JONNY APPLESEED, un roman de Joshua Whitehead.


Vivant hors réserve et cherchant tant bien que mal à s’acclimater à la vie urbaine, Jonny devient travailleur du cybersexe pour gagner sa vie. Il a devant lui très exactement une semaine avant de devoir rentrer à la réserve pour assister aux funérailles de son beau-père.
Les sept jours qui suivent se déclinent comme un rêve enfiévré : histoires d’amour, traumatismes, sexe, liens familiaux, désirs et ambitions, souvenirs déchirants de sa kokum (grand-mère) si chère, etc. La vie de Jonny consiste en une série de ruptures, mais aussi de liens inextricables. Tout en se préparant au retour à la maison, Jonny tente de rassembler les divers morceaux de sa vie.

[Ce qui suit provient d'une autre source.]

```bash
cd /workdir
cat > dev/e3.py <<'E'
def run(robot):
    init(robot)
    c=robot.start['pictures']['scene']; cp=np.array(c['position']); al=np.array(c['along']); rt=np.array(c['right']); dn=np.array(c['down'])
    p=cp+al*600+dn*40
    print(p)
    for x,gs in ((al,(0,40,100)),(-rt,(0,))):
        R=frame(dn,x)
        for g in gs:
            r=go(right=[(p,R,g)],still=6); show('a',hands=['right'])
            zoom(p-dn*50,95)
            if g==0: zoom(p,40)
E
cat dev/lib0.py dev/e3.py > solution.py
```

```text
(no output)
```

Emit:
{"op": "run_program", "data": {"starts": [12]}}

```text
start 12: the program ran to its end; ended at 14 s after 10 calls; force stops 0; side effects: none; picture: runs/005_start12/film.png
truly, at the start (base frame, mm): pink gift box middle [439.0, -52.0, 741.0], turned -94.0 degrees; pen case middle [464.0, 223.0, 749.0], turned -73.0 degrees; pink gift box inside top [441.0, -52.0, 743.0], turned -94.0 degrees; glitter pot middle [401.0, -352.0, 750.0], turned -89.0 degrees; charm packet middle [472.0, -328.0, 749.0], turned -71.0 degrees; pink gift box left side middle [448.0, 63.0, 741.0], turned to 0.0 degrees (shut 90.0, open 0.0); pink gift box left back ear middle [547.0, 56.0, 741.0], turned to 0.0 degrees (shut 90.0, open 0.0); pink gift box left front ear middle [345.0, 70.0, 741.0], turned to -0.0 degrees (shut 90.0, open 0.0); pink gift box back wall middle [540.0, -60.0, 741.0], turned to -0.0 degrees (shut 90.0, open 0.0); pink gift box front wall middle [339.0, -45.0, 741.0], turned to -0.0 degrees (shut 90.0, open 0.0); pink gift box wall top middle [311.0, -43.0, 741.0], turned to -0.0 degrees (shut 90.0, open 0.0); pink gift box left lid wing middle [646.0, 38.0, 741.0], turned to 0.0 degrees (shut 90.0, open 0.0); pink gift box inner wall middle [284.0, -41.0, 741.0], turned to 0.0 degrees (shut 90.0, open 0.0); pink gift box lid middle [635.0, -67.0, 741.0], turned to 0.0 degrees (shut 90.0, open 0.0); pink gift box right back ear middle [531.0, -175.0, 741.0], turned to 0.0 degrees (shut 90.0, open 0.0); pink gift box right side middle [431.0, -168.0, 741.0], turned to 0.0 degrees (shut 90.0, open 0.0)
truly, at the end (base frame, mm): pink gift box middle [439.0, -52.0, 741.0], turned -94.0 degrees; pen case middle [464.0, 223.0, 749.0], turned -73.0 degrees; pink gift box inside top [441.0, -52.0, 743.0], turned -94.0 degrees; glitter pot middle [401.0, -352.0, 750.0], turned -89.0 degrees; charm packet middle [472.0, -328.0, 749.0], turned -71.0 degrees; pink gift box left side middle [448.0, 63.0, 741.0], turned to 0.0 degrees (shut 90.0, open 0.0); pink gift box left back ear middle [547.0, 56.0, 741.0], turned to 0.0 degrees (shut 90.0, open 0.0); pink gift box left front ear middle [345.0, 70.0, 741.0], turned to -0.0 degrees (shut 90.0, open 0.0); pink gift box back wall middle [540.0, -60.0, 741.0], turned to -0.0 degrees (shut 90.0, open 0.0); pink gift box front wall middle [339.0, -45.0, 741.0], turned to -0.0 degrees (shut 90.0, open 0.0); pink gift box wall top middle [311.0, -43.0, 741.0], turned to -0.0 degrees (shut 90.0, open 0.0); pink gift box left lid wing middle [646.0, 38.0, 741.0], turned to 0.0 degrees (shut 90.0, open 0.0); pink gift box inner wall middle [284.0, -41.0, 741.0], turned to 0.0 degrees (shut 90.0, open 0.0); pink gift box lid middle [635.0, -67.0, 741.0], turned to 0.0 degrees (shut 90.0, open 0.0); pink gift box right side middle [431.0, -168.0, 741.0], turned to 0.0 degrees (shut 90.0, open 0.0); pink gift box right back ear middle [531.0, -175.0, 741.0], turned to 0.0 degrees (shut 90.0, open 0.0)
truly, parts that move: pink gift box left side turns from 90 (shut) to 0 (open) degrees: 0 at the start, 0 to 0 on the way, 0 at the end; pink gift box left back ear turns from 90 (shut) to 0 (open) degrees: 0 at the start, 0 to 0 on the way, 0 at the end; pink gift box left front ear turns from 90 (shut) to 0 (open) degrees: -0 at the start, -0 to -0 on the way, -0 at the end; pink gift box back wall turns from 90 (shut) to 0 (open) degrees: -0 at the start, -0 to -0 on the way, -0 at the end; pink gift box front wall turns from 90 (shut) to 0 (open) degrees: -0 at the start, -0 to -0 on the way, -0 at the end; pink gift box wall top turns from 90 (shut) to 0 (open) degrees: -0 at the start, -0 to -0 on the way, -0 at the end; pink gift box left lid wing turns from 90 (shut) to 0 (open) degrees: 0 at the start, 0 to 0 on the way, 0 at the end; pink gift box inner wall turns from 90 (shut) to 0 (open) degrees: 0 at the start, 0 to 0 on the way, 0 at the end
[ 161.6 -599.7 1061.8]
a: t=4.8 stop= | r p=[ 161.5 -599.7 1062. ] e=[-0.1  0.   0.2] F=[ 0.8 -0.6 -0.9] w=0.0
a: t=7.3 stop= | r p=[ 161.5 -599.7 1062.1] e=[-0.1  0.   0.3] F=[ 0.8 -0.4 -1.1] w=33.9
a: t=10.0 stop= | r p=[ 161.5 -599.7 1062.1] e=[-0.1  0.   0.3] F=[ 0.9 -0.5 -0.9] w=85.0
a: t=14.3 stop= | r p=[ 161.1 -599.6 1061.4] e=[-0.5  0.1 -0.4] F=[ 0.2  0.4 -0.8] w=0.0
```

Je continue mon exploration de la littérature des Premières Nations et ce roman a une aura singulière. Une aura émouvante qui m’a entrainée aux côtés d’un héros, cela serait mal de dire non-conformiste, un héros lumineux et transcendant.
Jonny a grandi dans la réserve. Auprès de sa kokum (grand-mère), une femme extraordinaire et attachante. Jonny est ce petit garçon particulier qui découvre très tôt qu’il aime les hommes, il aimera plus tard, en grandissant, devenir une femme. La réserve est un endroit malsain où cette particularité irrite au plus haut point. Les sarcasmes, les moqueries sont ouvertement balancés. Jonny s’épanouit malgré tout et devient cet homme/femme assumé qui va s’extraire, un peu, de son monde. Il quitte la réserve et s’installe en ville. Pour survivre, manger, boire de l’alcool, pour s’amuser, pour fumer, il devient un travailleur du cybersexe. Le décès de son beau-père déclenche ce quelque chose d’improbable. Telle une « madeleine de Proust », les souvenirs de son enfance, de son adolescence, de sa kokum, de sa mère, de ses amis, surgissent tel un flot parfois mélancolique, joyeux, tendre.

 

Jonny se définit comme un NDN (indien) bi-spirituel. Un terme moderne au sein d’une nation qui par son anéantissement prend la mesure de la singularité.

 

C’est un roman dont il m’est difficile de mettre les mots. Un roman qui est à la fois déchirant et merveilleux. Un roman dont sa force tire du passé et du présent, à la conjecture de deux mondes qui s’entrechoquent encore aujourd’hui mais où les perdant son désignés. Il y a cette notion de hargne, de s’affranchir et de s’autoproclamer. Il y a cette notion de temps qui fuit et qui retient, un préjudice qu’ils acceptent. Une lecture qui va au-delà des aprioris, qui va bien, bien, au-delà de l’identité, qui va au-delà de toute beauté, de toute laideur, un roman tout simplement magnifique.

 

Un roman qui puisse sa force inaltérable dans cet instant T et dans ces instants du passé. Un roman tournait, malgré toute cette douleur, vers le futur insufflant cet espoir véritable.

 

Joshua Whitehead retient le lecteur en captivité, s’épanchant avec malice et surprise sur sa vie polychrome.

 

Un roman bluffant et sans filtre !

 

Il y a de ces sons qui me font toujours mal et l’un d’entre eux est le son de ma mère qui pleure. On dirait qu’elle est toujours en train au téléphone avec quelqu’un qui est soit mourant soit souffrant, ou qui connaît quelqu’un qui l’est. Il n’y a pas assez de blagues dans le monde pour que j’arrête de ressentir. Je crois que c’est pour cette raison qu’elle prend un coup et pour la même raison que je fais pareil des fois. Mais malgré ses épisodes de débauche, j’adore me retrouver avec ma mère. Comme avec ma kokum, j’avais l’habitude de l’observer se maquiller pour ses soirées, et le processus me plaisait d’autant plus que Maman optait souvent pour un look plus drag que naturel. Elle avait le don pour l’expérimentation quand venait le temps de se refaire la face au complet avec des produits de pharmacie et un moignon de crayon à lèvres gros comme un ongle. ma mère tirait une grande fierté de sa routine maquillage. Un soir, elle m’avait méticuleusement expliqué sa méthode.